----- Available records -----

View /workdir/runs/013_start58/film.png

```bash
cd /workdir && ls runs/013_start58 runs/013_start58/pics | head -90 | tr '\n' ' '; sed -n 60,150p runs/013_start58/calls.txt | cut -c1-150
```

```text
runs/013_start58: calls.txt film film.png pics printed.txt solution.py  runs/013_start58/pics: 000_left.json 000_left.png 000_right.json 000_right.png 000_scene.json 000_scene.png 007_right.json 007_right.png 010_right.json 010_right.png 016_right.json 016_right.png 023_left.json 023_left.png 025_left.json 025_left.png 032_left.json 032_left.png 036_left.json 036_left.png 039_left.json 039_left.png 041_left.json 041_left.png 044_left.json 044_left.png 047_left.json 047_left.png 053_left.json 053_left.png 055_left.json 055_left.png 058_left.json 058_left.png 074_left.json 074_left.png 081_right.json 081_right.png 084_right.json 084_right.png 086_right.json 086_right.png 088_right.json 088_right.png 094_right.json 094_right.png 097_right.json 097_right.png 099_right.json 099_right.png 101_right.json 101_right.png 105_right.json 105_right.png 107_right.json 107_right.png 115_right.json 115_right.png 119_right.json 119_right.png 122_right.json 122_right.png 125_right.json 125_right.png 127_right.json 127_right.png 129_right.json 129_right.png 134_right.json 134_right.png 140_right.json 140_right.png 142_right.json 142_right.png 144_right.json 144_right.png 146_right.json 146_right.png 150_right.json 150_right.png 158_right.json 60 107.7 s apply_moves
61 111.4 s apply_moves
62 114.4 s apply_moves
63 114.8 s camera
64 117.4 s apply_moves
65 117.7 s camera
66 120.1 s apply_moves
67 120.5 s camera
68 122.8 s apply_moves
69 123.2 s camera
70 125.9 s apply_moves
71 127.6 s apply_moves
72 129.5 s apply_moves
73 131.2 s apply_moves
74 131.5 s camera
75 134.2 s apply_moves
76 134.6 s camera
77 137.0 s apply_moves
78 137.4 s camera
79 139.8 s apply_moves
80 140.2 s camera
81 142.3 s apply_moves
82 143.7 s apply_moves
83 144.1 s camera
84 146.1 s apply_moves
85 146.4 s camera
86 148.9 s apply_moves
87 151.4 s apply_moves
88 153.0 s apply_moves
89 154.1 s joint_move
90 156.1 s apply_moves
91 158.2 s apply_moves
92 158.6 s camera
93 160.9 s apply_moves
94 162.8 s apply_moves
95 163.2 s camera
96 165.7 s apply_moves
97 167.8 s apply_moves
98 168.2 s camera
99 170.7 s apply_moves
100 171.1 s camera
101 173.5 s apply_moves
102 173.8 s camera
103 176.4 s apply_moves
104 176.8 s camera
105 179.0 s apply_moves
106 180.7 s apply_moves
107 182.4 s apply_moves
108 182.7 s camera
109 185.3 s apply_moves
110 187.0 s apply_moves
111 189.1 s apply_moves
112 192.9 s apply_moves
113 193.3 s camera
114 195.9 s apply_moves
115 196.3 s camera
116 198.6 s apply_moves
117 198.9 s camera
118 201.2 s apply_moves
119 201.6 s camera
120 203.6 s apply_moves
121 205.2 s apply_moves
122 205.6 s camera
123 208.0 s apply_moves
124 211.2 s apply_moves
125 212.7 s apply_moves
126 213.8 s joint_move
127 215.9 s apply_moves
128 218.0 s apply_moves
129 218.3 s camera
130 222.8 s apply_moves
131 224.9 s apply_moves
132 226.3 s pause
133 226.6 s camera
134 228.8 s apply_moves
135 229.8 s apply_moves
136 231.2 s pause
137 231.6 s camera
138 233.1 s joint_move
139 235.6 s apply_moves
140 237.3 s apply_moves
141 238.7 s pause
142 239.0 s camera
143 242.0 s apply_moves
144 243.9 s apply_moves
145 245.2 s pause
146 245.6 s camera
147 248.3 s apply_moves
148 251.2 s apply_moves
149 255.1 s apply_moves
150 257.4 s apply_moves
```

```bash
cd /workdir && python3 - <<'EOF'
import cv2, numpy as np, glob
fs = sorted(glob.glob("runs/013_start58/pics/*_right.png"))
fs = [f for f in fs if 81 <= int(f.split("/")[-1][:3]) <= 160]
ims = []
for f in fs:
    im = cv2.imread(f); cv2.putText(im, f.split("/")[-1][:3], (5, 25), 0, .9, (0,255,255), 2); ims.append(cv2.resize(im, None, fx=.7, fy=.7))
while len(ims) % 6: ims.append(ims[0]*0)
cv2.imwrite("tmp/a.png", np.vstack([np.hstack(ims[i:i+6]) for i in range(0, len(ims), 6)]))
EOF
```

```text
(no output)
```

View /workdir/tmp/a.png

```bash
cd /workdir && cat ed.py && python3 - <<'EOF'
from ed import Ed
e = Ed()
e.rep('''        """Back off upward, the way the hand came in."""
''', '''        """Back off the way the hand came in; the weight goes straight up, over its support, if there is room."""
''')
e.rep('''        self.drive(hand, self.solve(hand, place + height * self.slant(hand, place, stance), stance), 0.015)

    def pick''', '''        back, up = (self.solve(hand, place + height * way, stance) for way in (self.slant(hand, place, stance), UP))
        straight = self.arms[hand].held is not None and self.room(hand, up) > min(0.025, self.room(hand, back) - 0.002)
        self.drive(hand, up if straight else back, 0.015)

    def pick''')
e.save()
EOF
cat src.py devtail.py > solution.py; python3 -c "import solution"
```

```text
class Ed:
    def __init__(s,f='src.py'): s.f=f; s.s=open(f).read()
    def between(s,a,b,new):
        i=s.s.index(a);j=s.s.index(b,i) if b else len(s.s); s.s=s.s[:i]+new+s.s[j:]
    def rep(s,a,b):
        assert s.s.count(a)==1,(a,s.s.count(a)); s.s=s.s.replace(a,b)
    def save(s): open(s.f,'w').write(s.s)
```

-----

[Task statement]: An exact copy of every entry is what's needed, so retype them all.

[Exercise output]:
View /workdir/runs/013_start58/film.png

```bash
cd /workdir && ls runs/013_start58 runs/013_start58/pics | head -90 | tr '\n' ' '; sed -n 60,150p runs/013_start58/calls.txt | cut -c1-150
```

```text
runs/013_start58: calls.txt film film.png pics printed.txt solution.py  runs/013_start58/pics: 000_left.json 000_left.png 000_right.json 000_right.png 000_scene.json 000_scene.png 007_right.json 007_right.png 010_right.json 010_right.png 016_right.json 016_right.png 023_left.json 023_left.png 025_left.json 025_left.png 032_left.json 032_left.png 036_left.json 036_left.png 039_left.json 039_left.png 041_left.json 041_left.png 044_left.json 044_left.png 047_left.json 047_left.png 053_left.json 053_left.png 055_left.json 055_left.png 058_left.json 058_left.png 074_left.json 074_left.png 081_right.json 081_right.png 084_right.json 084_right.png 086_right.json 086_right.png 088_right.json 088_right.png 094_right.json 094_right.png 097_right.json 097_right.png 099_right.json 099_right.png 101_right.json 101_right.png 105_right.json 105_right.png 107_right.json 107_right.png 115_right.json 115_right.png 119_right.json 119_right.png 122_right.json 122_right.png 125_right.json 125_right.png 127_right.json 127_right.png 129_right.json 129_right.png 134_right.json 134_right.png 140_right.json 140_right.png 142_right.json 142_right.png 144_right.json 144_right.png 146_right.json 146_right.png 150_right.json 150_right.png 158_right.json 60 107.7 s apply_moves
61 111.4 s apply_moves
62 114.4 s apply_moves
63 114.8 s camera
64 117.4 s apply_moves
65 117.7 s camera
66 120.1 s apply_moves
67 120.5 s camera
68 122.8 s apply_moves
69 123.2 s camera
70 125.9 s apply_moves
71 127.6 s apply_moves
72 129.5 s apply_moves
73 131.2 s apply_moves
74 131.5 s camera
75 134.2 s apply_moves
76 134.6 s camera
77 137.0 s apply_moves
78 137.4 s camera
79 139.8 s apply_moves
80 140.2 s camera
81 142.3 s apply_moves
82 143.7 s apply_moves
83 144.1 s camera
84 146.1 s apply_moves
85 146.4 s camera
86 148.9 s apply_moves
87 151.4 s apply_moves
88 153.0 s apply_moves
89 154.1 s joint_move
90 156.1 s apply_moves
91 158.2 s apply_moves
92 158.6 s camera
93 160.9 s apply_moves
94 162.8 s apply_moves
95 163.2 s camera
96 165.7 s apply_moves
97 167.8 s apply_moves
98 168.2 s camera
99 170.7 s apply_moves
100 171.1 s camera
101 173.5 s apply_moves
102 173.8 s camera
103 176.4 s apply_moves
104 176.8 s camera
105 179.0 s apply_moves
106 180.7 s apply_moves
107 182.4 s apply_moves
108 182.7 s camera
109 185.3 s apply_moves
110 187.0 s apply_moves
111 189.1 s apply_moves
112 192.9 s apply_moves
113 193.3 s camera
114 195.9 s apply_moves
115 196.3 s camera
116 198.6 s apply_moves
117 198.9 s camera
118 201.2 s apply_moves
119 201.6 s camera
120 203.6 s apply_moves
121 205.2 s apply_moves
122 205.6 s camera
123 208.0 s apply_moves
124 211.2 s apply_moves
125 212.7 s apply_moves
126 213.8 s joint_move
127 215.9 s apply_moves
128 218.0 s apply_moves
129 218.3 s camera
130 222.8 s apply_moves
131 224.9 s apply_moves
132 226.3 s pause
133 226.6 s camera
134 228.8 s apply_moves
135 229.8 s apply_moves
136 231.2 s pause
137 231.6 s camera
138 233.1 s joint_move
139 235.6 s apply_moves
140 237.3 s apply_moves
141 238.7 s pause
142 239.0 s camera
143 242.0 s apply_moves
144 243.9 s apply_moves
145 245.2 s pause
146 245.6 s camera
147 248.3 s apply_moves
148 251.2 s apply_moves
149 255.1 s apply_moves
150 257.4 s apply_moves
```

```bash
cd /workdir && python3 - <<'EOF'
import cv2, numpy as np, glob
fs = sorted(glob.glob("runs/013_start58/pics/*_right.png"))
fs = [f for f in fs if 81 <= int(f.split("/")[-1][:3]) <= 160]
ims = []
for f in fs:
    im = cv2.imread(f); cv2.putText(im, f.split("/")[-1][:3], (5, 25), 0, .9, (0,255,255), 2); ims.append(cv2.resize(im, None, fx=.7, fy=.7))
while len(ims) % 6: ims.append(ims[0]*0)
cv2.imwrite("tmp/a.png", np.vstack([np.hstack(ims[i:i+6]) for i in range(0, len(ims), 6)]))
EOF
```

```text
(no output)
```

View /workdir/tmp/a.png

```bash
cd /workdir && cat ed.py && python3 - <<'EOF'
from ed import Ed
e = Ed()
e.rep('''        """Back off upward, the way the hand came in."""
''', '''        """Back off the way the hand came in; the weight goes straight up, over its support, if there is room."""
''')
e.rep('''        self.drive(hand, self.solve(hand, place + height * self.slant(hand, place, stance), stance), 0.015)

    def pick''', '''        back, up = (self.solve(hand, place + height * way, stance) for way in (self.slant(hand, place, stance), UP))
        straight = self.arms[hand].held is not None and self.room(hand, up) > min(0.025, self.room(hand, back) - 0.002)
        self.drive(hand, up if straight else back, 0.015)

    def pick''')
e.save()
EOF
cat src.py devtail.py > solution.py; python3 -c "import solution"
```

```text
class Ed:
    def __init__(s,f='src.py'): s.f=f; s.s=open(f).read()
    def between(s,a,b,new):
        i=s.s.index(a);j=s.s.index(b,i) if b else len(s.s); s.s=s.s[:i]+new+s.s[j:]
    def rep(s,a,b):
        assert s.s.count(a)==1,(a,s.s.count(a)); s.s=s.s.replace(a,b)
    def save(s): open(s.f,'w').write(s.s)
```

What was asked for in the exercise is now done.